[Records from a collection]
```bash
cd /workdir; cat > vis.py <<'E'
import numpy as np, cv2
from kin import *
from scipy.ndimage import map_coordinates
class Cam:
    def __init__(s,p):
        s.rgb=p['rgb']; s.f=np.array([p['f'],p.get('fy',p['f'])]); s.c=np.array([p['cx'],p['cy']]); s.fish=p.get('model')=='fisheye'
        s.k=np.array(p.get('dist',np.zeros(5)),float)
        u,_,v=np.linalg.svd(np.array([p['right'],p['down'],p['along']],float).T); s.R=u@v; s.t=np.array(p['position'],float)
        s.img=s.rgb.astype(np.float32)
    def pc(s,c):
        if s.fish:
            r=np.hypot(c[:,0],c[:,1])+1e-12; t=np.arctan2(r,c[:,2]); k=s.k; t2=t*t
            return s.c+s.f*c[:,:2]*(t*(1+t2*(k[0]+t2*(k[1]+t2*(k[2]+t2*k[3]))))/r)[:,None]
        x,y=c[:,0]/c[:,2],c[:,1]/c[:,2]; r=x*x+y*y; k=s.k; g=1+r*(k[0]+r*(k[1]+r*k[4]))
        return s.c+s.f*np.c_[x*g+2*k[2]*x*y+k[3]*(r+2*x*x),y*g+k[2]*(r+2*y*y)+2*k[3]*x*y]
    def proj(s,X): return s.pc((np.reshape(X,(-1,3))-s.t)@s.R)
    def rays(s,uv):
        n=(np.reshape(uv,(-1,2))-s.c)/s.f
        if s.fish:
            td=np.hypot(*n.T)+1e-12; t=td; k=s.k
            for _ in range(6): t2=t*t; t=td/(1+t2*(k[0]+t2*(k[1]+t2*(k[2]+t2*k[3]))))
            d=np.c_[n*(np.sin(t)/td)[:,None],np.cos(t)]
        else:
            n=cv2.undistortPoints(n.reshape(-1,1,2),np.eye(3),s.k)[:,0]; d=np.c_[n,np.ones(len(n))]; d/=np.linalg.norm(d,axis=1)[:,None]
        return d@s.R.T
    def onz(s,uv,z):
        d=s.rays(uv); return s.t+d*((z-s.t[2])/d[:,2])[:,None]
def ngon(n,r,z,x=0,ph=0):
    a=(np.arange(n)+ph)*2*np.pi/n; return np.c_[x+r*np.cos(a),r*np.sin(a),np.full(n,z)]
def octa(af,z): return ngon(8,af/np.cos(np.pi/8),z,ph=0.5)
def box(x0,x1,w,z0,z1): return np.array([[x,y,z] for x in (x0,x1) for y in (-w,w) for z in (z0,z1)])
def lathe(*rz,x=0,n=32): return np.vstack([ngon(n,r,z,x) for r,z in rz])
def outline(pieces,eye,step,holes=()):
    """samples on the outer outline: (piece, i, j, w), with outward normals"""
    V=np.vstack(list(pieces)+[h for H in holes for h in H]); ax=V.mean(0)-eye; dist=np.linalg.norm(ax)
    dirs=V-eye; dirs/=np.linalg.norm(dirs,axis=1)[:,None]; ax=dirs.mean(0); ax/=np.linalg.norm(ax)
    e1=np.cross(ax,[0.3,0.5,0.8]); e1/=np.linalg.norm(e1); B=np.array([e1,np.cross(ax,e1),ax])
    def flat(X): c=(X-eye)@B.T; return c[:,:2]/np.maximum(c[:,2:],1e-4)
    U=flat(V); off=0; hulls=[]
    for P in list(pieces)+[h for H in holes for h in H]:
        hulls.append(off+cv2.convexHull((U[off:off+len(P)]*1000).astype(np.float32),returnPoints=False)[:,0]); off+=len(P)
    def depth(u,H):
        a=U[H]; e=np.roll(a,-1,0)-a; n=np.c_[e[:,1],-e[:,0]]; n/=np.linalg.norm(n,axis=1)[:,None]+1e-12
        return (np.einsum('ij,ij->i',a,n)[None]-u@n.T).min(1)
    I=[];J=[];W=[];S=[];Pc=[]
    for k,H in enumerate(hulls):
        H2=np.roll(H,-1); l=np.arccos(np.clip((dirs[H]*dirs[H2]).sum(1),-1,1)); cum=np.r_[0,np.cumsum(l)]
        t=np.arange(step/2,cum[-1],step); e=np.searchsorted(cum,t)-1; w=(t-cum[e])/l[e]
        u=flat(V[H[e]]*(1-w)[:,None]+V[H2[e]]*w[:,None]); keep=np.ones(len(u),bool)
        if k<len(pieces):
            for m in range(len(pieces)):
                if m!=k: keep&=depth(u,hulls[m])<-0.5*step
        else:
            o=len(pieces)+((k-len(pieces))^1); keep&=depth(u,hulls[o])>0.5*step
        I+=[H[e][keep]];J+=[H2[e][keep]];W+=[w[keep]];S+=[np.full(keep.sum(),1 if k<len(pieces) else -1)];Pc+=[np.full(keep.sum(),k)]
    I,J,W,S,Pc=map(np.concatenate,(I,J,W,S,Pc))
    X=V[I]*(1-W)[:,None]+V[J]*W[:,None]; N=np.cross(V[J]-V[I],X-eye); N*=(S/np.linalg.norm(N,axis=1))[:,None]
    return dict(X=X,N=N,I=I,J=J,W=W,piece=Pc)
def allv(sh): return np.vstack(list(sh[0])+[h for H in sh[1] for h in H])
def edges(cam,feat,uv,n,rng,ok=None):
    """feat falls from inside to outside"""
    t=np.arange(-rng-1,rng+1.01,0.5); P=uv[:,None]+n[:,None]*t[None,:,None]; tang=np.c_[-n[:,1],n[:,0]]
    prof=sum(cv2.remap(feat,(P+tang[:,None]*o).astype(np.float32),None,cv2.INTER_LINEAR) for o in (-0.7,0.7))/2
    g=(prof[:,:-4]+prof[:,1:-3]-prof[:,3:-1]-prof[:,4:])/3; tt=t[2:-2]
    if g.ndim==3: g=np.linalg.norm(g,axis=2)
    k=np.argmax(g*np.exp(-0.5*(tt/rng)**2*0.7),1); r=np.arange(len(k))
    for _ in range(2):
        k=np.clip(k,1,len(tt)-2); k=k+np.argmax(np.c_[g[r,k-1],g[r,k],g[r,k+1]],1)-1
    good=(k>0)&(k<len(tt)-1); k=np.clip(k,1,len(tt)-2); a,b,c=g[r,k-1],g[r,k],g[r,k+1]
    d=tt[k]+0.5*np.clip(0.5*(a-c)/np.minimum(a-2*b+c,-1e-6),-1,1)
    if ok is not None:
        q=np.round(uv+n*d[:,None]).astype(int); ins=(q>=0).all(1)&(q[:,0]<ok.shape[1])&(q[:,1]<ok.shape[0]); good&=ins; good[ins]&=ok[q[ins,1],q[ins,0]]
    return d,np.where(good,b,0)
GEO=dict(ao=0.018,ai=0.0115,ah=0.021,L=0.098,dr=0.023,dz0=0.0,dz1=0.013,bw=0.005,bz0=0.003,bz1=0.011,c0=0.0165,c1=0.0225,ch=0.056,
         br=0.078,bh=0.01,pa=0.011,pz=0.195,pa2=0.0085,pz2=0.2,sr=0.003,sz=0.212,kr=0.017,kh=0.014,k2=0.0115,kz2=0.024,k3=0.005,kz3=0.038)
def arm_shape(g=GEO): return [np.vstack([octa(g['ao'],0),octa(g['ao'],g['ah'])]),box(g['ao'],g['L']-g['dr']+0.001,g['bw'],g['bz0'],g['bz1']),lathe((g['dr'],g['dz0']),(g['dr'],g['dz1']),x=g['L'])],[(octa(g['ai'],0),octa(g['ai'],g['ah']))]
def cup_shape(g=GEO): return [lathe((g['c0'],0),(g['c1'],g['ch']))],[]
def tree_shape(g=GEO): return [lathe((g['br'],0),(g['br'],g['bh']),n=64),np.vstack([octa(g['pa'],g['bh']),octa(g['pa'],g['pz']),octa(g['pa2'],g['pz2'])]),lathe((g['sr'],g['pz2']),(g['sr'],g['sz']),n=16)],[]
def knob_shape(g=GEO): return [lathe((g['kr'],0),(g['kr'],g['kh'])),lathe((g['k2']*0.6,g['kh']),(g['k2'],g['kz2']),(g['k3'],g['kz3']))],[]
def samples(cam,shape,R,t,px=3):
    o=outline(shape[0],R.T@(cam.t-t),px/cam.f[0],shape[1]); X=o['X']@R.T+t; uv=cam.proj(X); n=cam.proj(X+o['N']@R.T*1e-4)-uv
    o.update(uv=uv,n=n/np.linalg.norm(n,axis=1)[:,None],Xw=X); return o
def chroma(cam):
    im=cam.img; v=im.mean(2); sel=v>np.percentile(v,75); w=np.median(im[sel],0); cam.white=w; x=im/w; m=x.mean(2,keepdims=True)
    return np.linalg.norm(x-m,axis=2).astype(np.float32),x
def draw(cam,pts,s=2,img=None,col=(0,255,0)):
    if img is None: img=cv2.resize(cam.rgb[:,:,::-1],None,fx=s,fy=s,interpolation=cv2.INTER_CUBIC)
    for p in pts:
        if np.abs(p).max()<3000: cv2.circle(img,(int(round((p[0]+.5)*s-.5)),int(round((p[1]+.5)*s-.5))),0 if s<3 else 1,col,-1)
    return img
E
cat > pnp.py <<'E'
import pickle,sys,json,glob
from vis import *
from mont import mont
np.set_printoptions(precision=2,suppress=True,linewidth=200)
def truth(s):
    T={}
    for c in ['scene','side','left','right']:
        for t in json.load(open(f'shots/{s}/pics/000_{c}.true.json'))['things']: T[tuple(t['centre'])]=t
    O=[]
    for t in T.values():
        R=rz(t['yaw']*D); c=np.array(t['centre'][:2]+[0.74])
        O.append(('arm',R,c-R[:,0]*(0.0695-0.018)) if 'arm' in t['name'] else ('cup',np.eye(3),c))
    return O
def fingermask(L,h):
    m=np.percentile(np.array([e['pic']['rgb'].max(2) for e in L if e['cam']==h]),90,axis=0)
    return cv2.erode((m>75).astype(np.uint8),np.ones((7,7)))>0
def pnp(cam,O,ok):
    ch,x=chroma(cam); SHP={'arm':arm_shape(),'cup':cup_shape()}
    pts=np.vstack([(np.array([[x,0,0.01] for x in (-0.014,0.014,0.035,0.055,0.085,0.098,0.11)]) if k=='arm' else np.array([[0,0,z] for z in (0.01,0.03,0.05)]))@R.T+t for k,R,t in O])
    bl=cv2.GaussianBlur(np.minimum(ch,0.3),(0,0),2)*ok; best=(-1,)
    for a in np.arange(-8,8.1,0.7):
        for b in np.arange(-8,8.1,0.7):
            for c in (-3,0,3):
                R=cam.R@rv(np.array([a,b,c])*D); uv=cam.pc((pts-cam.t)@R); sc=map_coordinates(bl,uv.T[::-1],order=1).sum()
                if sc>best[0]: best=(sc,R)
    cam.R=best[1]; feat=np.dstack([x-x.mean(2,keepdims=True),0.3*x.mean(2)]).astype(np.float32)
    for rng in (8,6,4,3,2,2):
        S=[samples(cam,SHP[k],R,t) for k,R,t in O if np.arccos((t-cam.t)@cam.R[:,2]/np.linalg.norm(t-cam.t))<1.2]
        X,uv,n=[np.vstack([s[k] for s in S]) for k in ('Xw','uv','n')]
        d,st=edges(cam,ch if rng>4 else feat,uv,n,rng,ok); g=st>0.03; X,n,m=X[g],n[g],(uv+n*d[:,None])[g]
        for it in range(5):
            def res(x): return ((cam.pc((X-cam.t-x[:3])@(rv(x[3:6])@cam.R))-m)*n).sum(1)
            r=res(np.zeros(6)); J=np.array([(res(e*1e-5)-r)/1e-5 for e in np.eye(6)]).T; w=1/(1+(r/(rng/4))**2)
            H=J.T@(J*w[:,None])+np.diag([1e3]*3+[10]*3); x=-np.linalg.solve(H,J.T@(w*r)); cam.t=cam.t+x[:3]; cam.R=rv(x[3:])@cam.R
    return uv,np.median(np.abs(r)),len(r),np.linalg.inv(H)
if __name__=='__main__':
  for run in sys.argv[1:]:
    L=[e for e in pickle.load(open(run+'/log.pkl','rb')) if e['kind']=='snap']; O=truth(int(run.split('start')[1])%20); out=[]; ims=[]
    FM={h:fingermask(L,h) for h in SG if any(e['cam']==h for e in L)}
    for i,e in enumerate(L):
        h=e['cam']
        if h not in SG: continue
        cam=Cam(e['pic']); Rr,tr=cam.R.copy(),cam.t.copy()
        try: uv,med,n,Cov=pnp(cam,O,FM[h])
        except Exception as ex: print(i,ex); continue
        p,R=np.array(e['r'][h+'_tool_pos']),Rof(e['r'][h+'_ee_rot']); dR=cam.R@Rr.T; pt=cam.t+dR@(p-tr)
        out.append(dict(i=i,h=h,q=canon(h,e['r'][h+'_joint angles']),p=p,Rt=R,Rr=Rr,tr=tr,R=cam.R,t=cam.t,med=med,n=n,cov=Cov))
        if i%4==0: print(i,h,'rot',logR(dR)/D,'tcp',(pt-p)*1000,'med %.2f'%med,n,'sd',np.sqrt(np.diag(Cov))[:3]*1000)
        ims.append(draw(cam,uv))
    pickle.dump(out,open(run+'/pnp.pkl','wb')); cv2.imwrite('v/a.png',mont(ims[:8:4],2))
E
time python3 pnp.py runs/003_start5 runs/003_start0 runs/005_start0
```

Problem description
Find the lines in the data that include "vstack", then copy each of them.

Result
def lathe(*rz,x=0,n=32): return np.vstack([ngon(n,r,z,x) for r,z in rz])
    V=np.vstack(list(pieces)+[h for H in holes for h in H]); ax=V.mean(0)-eye; dist=np.linalg.norm(ax)
def allv(sh): return np.vstack(list(sh[0])+[h for H in sh[1] for h in H])
def arm_shape(g=GEO): return [np.vstack([octa(g['ao'],0),octa(g['ao'],g['ah'])]),box(g['ao'],g['L']-g['dr']+0.001,g['bw'],g['bz0'],g['bz1']),lathe((g['dr'],g['dz0']),(g['dr'],g['dz1']),x=g['L'])],[(octa(g['ai'],0),octa(g['ai'],g['ah']))]
def tree_shape(g=GEO): return [lathe((g['br'],0),(g['br'],g['bh']),n=64),np.vstack([octa(g['pa'],g['bh']),octa(g['pa'],g['pz']),octa(g['pa2'],g['pz2'])]),lathe((g['sr'],g['pz2']),(g['sr'],g['sz']),n=16)],[]
    pts=np.vstack([(np.array([[x,0,0.01] for x in (-0.014,0.014,0.035,0.055,0.085,0.098,0.11)]) if k=='arm' else np.array([[0,0,z] for z in (0.01,0.03,0.05)]))@R.T+t for k,R,t in O])
        X,uv,n=[np.vstack([s[k] for s in S]) for k in ('Xw','uv','n')]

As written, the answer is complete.